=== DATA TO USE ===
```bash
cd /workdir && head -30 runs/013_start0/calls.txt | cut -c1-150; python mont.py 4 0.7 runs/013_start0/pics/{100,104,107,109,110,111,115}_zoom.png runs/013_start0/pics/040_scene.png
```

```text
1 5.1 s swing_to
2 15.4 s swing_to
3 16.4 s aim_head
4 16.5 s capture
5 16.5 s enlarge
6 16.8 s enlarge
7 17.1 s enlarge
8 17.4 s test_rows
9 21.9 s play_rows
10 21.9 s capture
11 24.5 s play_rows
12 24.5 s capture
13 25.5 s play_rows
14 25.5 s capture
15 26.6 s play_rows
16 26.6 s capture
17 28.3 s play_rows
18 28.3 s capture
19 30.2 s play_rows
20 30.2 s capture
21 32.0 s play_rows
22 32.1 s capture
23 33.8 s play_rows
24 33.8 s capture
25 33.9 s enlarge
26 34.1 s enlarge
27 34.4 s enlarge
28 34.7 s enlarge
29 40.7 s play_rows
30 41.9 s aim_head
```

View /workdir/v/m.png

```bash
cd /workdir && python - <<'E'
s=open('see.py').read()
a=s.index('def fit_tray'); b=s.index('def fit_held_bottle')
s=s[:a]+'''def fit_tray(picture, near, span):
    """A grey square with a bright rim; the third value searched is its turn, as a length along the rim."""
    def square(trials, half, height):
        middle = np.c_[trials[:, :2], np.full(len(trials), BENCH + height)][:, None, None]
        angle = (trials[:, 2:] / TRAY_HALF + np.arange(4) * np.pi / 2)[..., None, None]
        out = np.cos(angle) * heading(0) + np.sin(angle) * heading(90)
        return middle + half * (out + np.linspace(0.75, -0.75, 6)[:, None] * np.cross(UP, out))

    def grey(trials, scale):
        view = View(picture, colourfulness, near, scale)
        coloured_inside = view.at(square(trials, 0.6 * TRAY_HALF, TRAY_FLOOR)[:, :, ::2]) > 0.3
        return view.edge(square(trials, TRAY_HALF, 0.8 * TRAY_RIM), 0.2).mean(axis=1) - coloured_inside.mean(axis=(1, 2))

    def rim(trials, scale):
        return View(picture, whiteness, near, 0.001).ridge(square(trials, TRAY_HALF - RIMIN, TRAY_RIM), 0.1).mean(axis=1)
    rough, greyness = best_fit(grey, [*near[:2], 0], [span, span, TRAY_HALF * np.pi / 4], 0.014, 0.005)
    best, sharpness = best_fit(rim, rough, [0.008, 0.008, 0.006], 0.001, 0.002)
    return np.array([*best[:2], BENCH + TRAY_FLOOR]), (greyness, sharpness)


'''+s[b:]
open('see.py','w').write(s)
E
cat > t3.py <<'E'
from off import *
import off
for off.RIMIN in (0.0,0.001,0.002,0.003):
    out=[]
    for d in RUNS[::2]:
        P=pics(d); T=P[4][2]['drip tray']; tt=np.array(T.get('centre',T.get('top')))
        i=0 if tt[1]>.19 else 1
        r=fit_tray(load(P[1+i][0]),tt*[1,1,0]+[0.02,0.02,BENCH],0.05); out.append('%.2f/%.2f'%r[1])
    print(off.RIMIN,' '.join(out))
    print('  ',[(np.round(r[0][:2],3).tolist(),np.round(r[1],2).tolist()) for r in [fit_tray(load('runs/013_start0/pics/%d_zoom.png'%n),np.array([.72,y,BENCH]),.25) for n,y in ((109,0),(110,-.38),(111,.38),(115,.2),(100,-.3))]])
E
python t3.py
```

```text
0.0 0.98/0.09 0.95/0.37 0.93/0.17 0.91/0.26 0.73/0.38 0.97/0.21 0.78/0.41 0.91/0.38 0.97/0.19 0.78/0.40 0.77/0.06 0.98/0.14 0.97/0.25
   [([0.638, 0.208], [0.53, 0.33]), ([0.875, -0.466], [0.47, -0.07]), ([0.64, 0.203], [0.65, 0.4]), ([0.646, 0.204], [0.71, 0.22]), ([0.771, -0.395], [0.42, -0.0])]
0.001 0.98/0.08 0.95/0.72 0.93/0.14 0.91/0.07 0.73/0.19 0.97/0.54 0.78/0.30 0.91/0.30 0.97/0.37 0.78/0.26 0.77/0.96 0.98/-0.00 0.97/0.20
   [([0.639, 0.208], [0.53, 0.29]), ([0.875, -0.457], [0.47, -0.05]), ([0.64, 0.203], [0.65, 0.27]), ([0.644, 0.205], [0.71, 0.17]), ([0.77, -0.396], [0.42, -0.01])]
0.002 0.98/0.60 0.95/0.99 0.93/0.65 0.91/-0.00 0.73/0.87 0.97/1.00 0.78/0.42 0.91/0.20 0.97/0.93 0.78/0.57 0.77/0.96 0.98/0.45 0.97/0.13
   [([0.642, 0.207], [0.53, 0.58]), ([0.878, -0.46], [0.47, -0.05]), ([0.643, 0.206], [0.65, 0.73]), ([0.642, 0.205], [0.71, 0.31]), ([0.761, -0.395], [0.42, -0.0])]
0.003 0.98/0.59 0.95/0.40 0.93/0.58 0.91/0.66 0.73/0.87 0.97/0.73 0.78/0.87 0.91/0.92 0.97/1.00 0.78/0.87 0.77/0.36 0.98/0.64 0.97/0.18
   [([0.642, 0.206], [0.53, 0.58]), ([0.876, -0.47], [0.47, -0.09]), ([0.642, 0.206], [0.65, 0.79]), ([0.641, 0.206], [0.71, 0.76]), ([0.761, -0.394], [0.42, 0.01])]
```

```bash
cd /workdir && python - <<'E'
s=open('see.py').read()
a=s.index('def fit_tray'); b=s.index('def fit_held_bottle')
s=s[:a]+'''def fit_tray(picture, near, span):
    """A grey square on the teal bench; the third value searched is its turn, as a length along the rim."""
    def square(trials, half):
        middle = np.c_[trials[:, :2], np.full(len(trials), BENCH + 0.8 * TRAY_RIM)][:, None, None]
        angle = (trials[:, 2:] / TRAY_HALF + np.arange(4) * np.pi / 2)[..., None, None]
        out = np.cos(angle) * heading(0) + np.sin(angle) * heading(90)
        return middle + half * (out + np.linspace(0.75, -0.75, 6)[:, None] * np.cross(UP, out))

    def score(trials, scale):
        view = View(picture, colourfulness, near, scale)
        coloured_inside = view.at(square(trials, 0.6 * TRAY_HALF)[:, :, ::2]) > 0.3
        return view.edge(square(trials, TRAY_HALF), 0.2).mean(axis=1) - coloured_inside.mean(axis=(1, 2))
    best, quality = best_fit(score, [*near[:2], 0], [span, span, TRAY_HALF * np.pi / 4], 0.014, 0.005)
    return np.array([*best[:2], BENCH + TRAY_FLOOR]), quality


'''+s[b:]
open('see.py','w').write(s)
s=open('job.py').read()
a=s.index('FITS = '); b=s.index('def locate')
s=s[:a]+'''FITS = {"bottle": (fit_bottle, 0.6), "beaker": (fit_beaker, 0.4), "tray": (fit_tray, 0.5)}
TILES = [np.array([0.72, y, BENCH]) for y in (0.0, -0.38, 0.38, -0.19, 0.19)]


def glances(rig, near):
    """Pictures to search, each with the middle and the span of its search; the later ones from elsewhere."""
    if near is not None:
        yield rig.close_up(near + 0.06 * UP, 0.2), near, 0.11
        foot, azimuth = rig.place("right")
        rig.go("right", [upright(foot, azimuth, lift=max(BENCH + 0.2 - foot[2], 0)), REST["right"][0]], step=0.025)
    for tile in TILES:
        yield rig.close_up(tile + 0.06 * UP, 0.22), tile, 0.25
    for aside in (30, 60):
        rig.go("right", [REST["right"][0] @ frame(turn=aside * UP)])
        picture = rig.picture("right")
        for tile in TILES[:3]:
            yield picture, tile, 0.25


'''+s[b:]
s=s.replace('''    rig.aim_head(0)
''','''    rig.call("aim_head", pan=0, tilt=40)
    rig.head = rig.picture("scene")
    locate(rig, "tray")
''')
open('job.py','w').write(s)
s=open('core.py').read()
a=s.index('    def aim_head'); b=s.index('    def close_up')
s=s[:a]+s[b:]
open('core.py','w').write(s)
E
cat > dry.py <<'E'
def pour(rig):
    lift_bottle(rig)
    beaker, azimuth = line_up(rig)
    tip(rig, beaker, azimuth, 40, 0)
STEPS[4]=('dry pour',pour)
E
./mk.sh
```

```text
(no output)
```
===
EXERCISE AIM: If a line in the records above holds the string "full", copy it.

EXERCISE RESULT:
        middle = np.c_[trials[:, :2], np.full(len(trials), BENCH + height)][:, None, None]
        middle = np.c_[trials[:, :2], np.full(len(trials), BENCH + 0.8 * TRAY_RIM)][:, None, None]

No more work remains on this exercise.